Who Was Using TikTok — The Audience That Drove Popularity
TikTok's rise wasn't just about the app it was about who showed up first, and who followed them in.
Gen Z as the Primary Growth Engine
Gen Z — broadly defined as people born between the late 1990s and early 2010s was TikTok's earliest and most consistent adopter.
Around 41% of TikTok's users are aged 16 to 24. In the US, 67% of users between the ages of 13 and 18 reported using the app daily, and roughly 16% said they used it almost constantly.
How the Audience Expanded Beyond Teenagers
By 2022, nearly half of all US adults aged 18 to 30 were using TikTok. The platform had moved well beyond its Gen Z origins.
Interestingly, this expansion happened largely without TikTok changing its core product older users simply followed the content into the app.
TikTok's Popularity Compared to Other Platforms
TikTok didn't just grow it grew fast enough to unsettle platforms that had dominated social media for over a decade.
TikTok vs. Instagram and YouTube — Engagement and Time Spent
By 2022, TikTok had surpassed Instagram and Twitter in total downloads. By the end of that year, it was on track to overtake YouTube as the platform where users spent the most time watching content.

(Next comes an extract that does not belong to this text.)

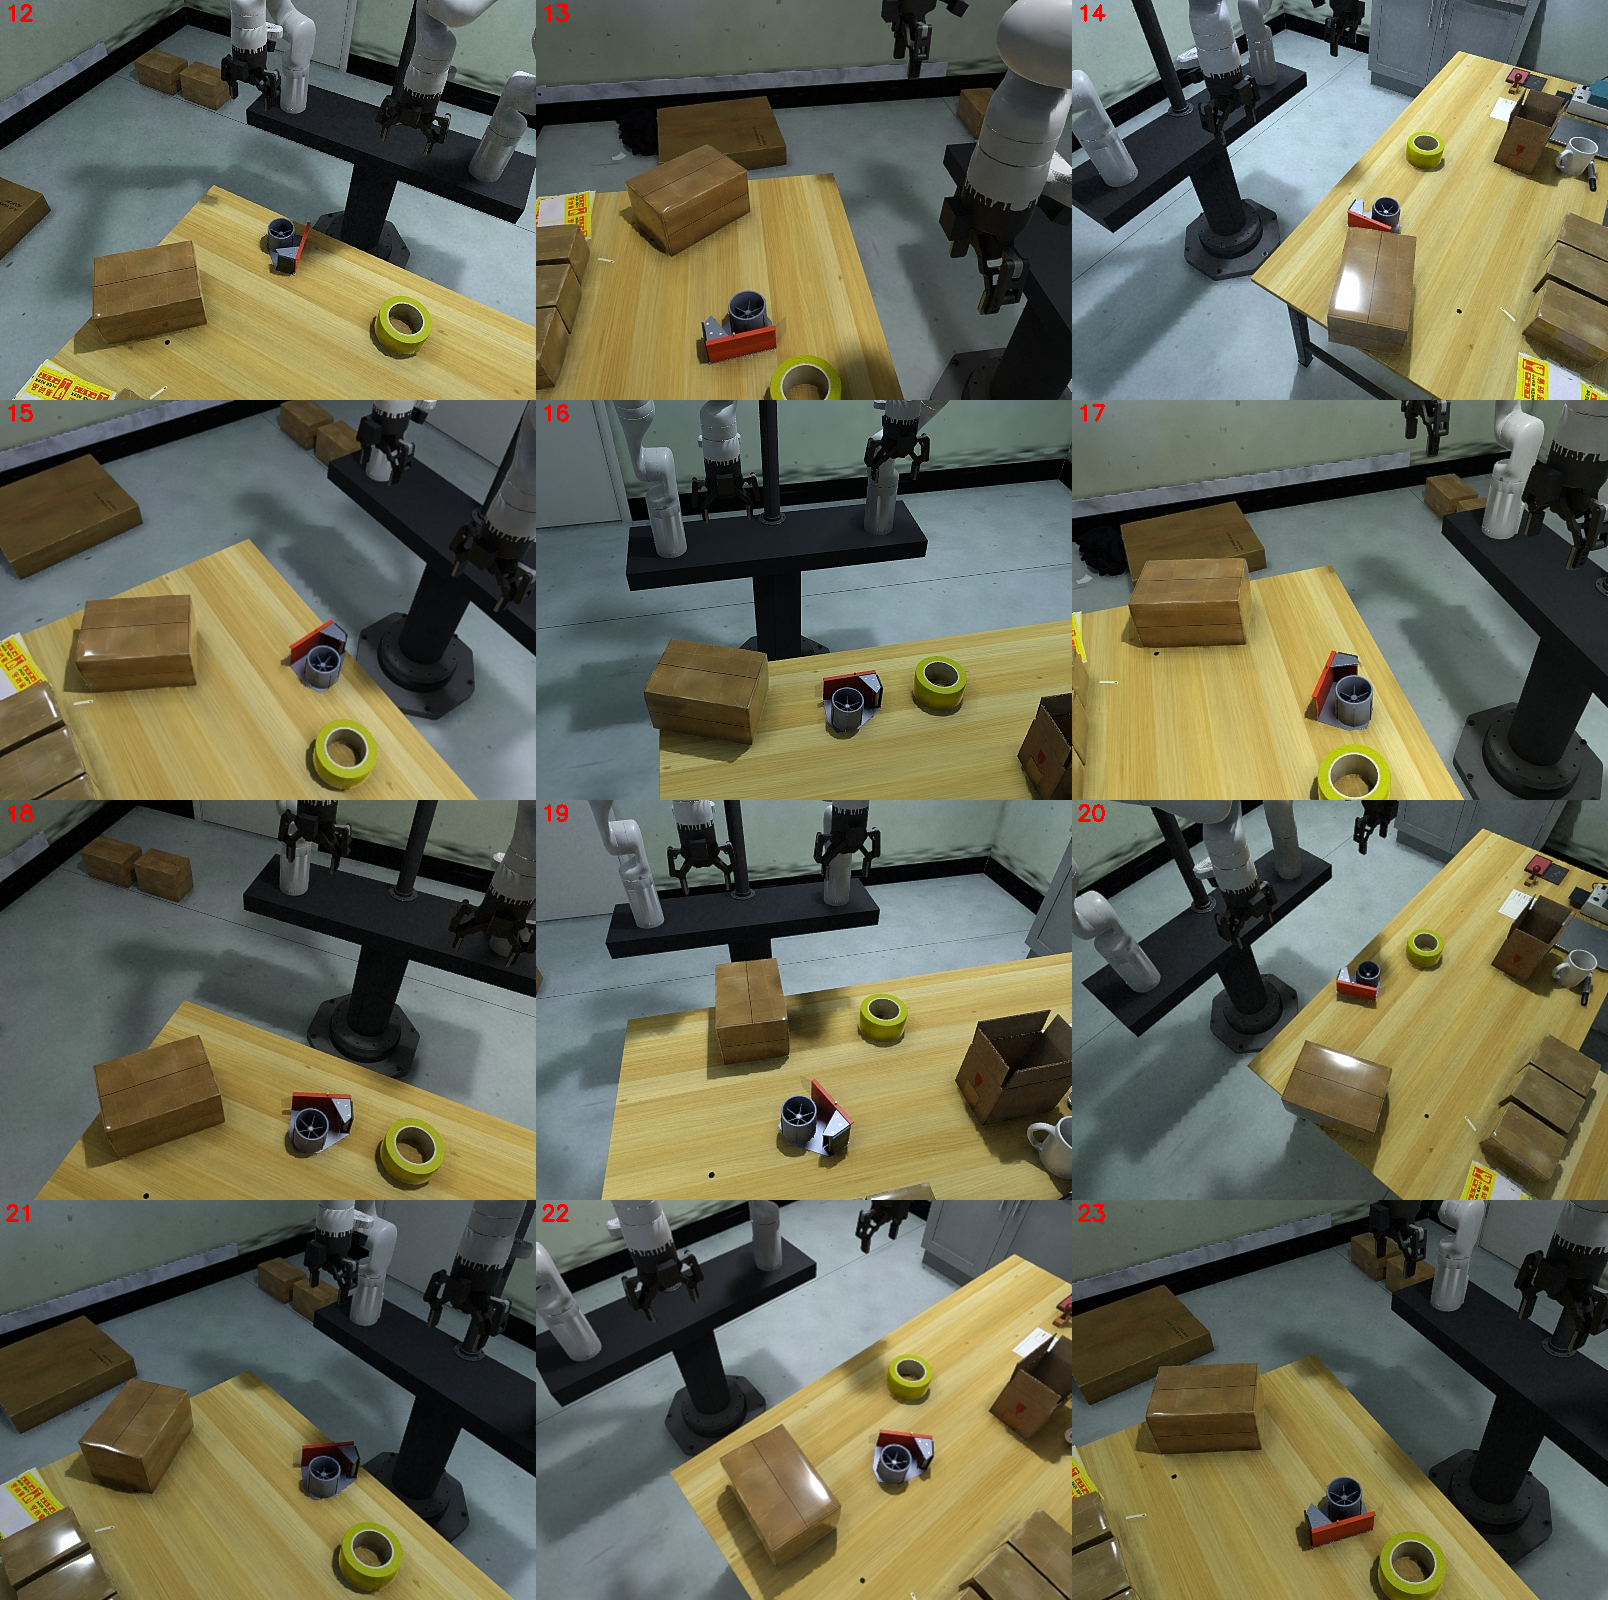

Combined, TikTok and Douyin represented the third-largest social media platform in the world by monthly users, behind only Facebook and Instagram.
Why Competitors Struggled to Respond
Meta the company behind Facebook and Instagram invested billions into Reels, its short-form video feature, as a direct response to TikTok's growth.
Internal documents that surfaced through a whistleblower in 2021 showed that retaining younger users had become a stated priority for the company.
The fact that a well-resourced competitor felt compelled to rebuild significant parts of its product around TikTok's model says something about how completely TikTok had shifted the social media landscape.
Conclusion
TikTok became genuinely popular in stages building through 2018 and 2019, then breaking into the mainstream in 2020. The pandemic accelerated what was already happening. As reported by CNBC, TikTok confirmed reaching 1 billion monthly active users in September 2021 a number that settled the question of its place in social media history.
Frequently Asked Questions
Was TikTok popular before Covid-19?
It was growing steadily. By 2019, TikTok had 1 billion total downloads and was the fourth most-downloaded non-gaming app in the world. But mainstream cultural popularity — across age groups came in 2020.
When did TikTok become popular in the United States?
TikTok began gaining serious traction in the US in 2019, primarily among teenagers. Broader mainstream adoption came in 2020, when the platform gained over 100 million US monthly active users during the Covid-19 pandemic.
When did TikTok hit 1 billion users?
TikTok reached 1 billion monthly active users in September 2021, making it the fastest social media platform to reach that milestone.
What is the difference between TikTok and Douyin?
Douyin is the Chinese version of the same app, operated separately under different content moderation rules. TikTok is the international version. Both are owned by ByteDance.
How did TikTok become more popular than Instagram?
TikTok surpassed Instagram in downloads in 2018. By 2022, it was also competing with YouTube on time spent per user. The primary driver was its algorithm, which gave any video the chance to go viral regardless of the creator's follower count.